5. The method of claim 1, wherein the second clothing item is obtained or selected from a marketplace from which the first clothing item was obtained.

6. The method of claim 1, wherein the second clothing item is imported in from a different marketplace than the first clothing item or from an image provided by a user.

7. The method of claim 1, wherein the selection of the second clothing item indicates a selected size of the second clothing item.

8. The method of claim 1, wherein the selection of the second clothing item indicates a wearing preference of a user for garment layering.

9. The method of claim 8, wherein the wearing preference includes at least one of tucking a shirt in, cuffing pant legs, or sockless.

10. The method of claim 1, wherein the user interface allows a user to select one or more garment types and a particular clothing item for each of the one or more garment types.

11. The method of claim 10, wherein the one or more garment types includes at least two of bottoms, tops, shoes, outerwear, and accessories.

12. The method of claim 10, wherein the digital representation of the subject person wearing the first clothing item layered with the second clothing item is updated as the user selects the second clothing item.

13. A computing device comprising:

a memory; and

a processing device communicatively coupled to the memory and configured to:

determine, using a machine-learning model and based on an image of a subject person and a selection of a first clothing item, a digital representation of the subject person wearing the first clothing item;

present, via a display, the digital representation of the subject person wearing the first clothing item;

receive, via a user interface, a selection of a second clothing item to remotely try on in combination with the first clothing item; and

display, via the display and using the machine-learning model, the digital representation of the subject person wearing the first clothing item layered with the second clothing item.

14. The computing device of claim 13, wherein:

the machine-learning model comprises a parametric model that generates a representation of the subject person using a human mesh model with measurements of the subject person; or

the machine-learning model comprises a generative adversarial network that generates the digital representation of the subject person wearing the first clothing item layered with the second clothing item.
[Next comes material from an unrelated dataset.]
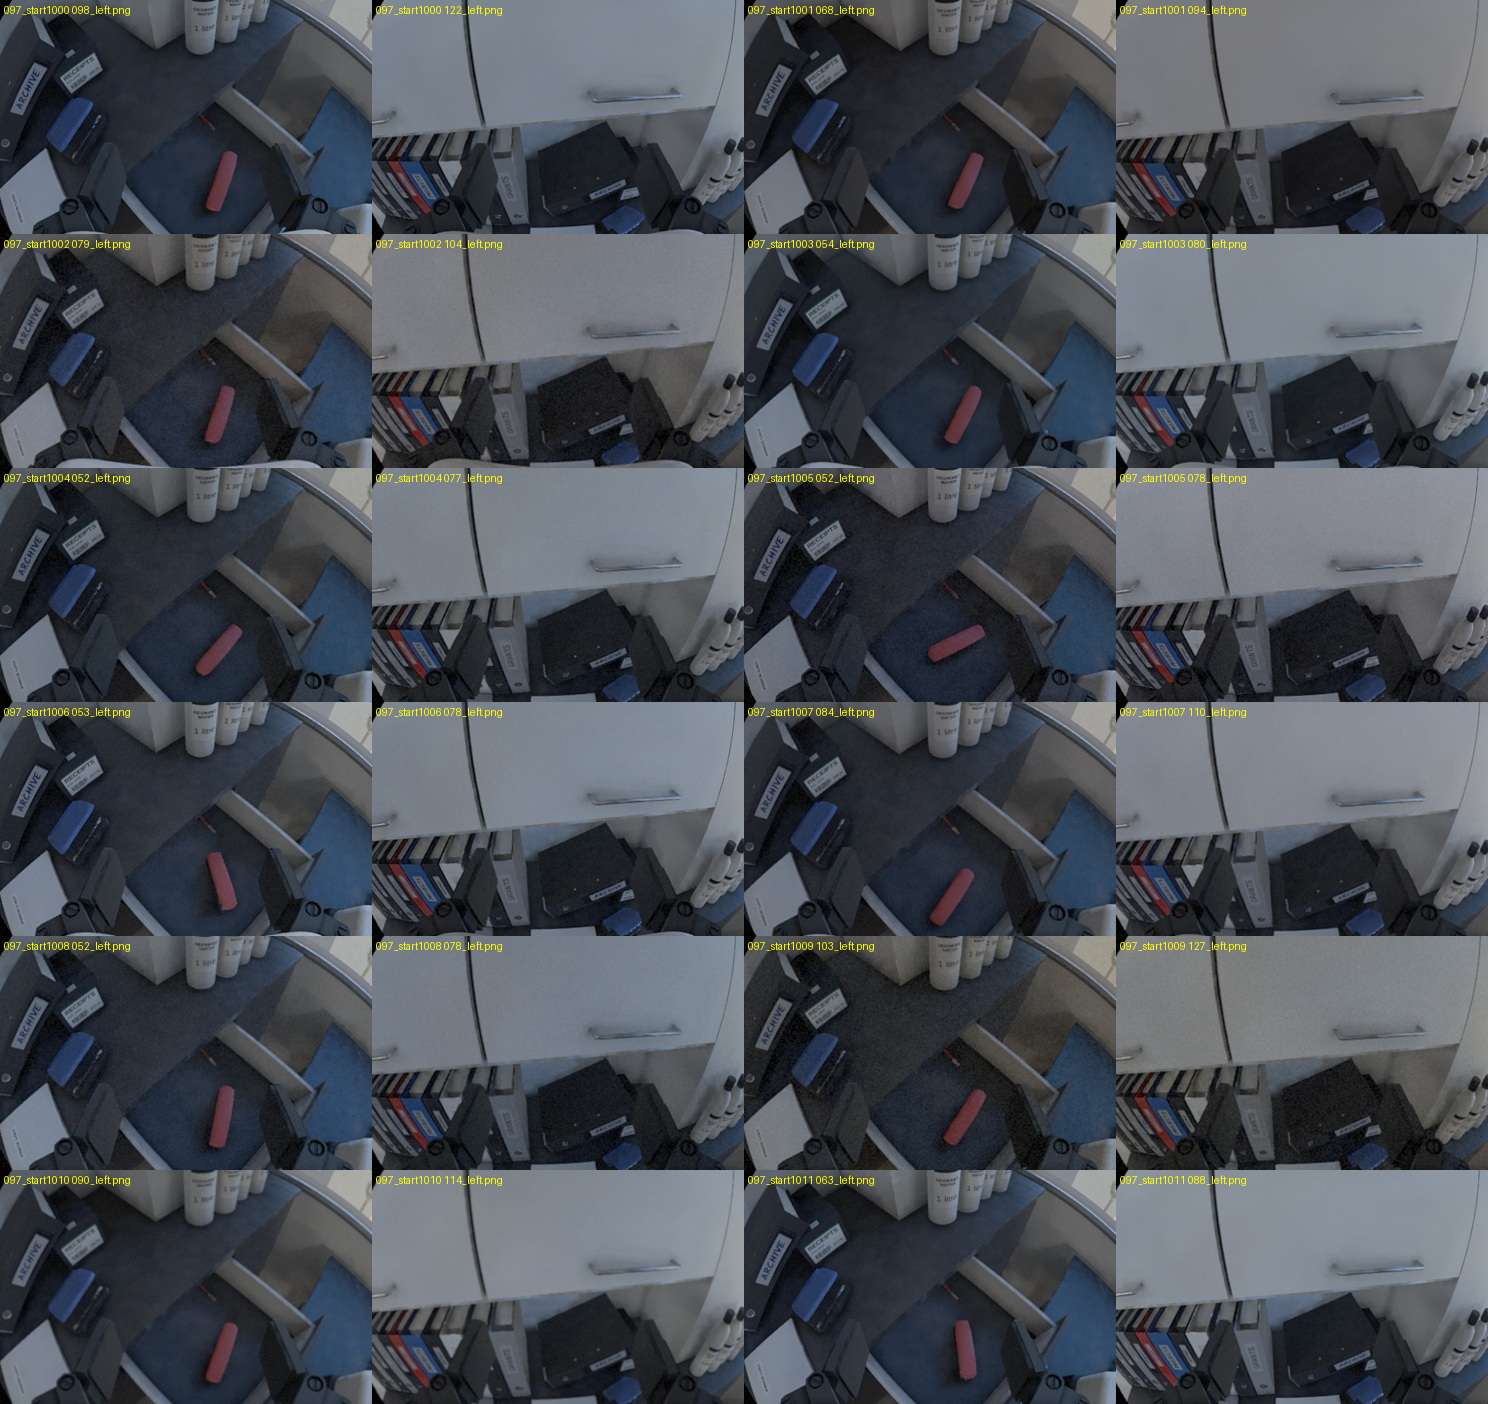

15. The computing device of claim 13, wherein:

the second clothing item is obtained or selected from a marketplace from which the first clothing item was obtained; or

the second clothing item is imported in from a different marketplace than the first clothing item or from an image provided by a user.

16. The computing device of claim 13, wherein the selection of the second clothing item indicates a wearing preference of a user for garment layering, the wearing preference including at least one of tucking a shirt in, cuffing pant legs, or sockless.

17. The computing device of claim 13, wherein the user interface allows a user to select one or more garment types and a particular clothing item for each of the one or more garment types.

18. The computing device of claim 17, wherein the one or more garment types includes at least two of bottoms, tops, shoes, outerwear, and accessories.

19. The computing device of claim 17, wherein the digital representation of the subject person wearing the first clothing item layered with the second clothing item is updated as the user selects the second clothing item.

20. One or more computer-readable storage media storing instructions that, responsive to execution by a processing device, causes the processing device to:

determine, using a machine-learning model and based on an image of a subject person and a selection of a first clothing item, a digital representation of the subject person wearing the first clothing item;

present, via a display, the digital representation of the subject person wearing the first clothing item;

receive, via a user interface, a selection of a second clothing item to remotely try on in combination with the first clothing item; and

display, via the display and using the machine-learning model, the digital representation of the subject person wearing the first clothing item layered with the second clothing item.